Majority Of Americans Still Back Marijuana Legalization—Despite Big Drop In Republican Support Under Trump, Gallup Poll Shows

November 5, 2025

Marijuana legalization support still commands a majority—but the floor just tilted. Gallup’s latest snapshot says 64 percent of Americans back ending cannabis prohibition, down four points from last year. It’s a wobble, not a collapse, but it matters in a country where small swings become big headlines. The twist is who moved: Republicans. Their support slipped 13 points to 40 percent—the lowest in a decade—while Democrats (85 percent) and independents (66 percent) barely budged. Call it a mood swing inside one tent, not a national change of heart. But for anyone tracking cannabis policy reform and the real-world cannabis industry impact, this is the kind of simmer that can become a boil when the next bill hits the floor.

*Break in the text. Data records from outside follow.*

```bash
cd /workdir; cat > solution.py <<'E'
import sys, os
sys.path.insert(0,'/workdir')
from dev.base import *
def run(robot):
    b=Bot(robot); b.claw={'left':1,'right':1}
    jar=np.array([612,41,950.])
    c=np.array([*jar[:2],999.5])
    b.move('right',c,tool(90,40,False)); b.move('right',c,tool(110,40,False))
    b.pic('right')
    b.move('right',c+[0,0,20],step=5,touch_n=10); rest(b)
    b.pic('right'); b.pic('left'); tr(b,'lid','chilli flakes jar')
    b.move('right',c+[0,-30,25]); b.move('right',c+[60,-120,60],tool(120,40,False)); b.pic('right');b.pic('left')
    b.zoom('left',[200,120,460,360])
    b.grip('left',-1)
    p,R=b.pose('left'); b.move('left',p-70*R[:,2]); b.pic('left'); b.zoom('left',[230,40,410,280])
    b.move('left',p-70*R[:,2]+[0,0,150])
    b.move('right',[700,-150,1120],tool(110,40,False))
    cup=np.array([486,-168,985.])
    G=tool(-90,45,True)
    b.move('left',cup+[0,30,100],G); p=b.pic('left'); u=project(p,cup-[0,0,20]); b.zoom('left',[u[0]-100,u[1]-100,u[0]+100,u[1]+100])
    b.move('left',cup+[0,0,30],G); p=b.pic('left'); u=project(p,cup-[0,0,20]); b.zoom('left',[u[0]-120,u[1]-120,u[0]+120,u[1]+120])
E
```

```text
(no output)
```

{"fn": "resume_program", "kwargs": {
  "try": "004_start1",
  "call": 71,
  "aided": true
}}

Why the retreat? Gallup hints at a vibe shift tied to the new White House’s hardline, chest-thumping drug posture—interdictions at sea, loud talk about keeping illicit supply off the map, heavy use of drug-war optics. For many GOP voters, that performance cues a belief that the United States is finally “winning” again on drugs, and support for legal cannabis cools in the shadow of that storyline. It’s an odd split-screen: a majority nation that largely favors legalization, and a Republican base reassured by crackdowns. In other words, perception is policy. Gallup’s toplines were built from 1,000 interviews in mid-October, a sober sample with a plus/minus four-point wobble, but the directional story is clear. If this sounds familiar to you—momentum one year, headwinds the next—you’re not crazy. The industry’s been living this whiplash for a decade, which is exactly why many leaders argue that holding the political line is existential; consider the warning embedded in Top Marijuana Advocacy Group Says Resisting Efforts To Overturn State Legalization Laws Must Be A ‘Priority For The Entire Industry’.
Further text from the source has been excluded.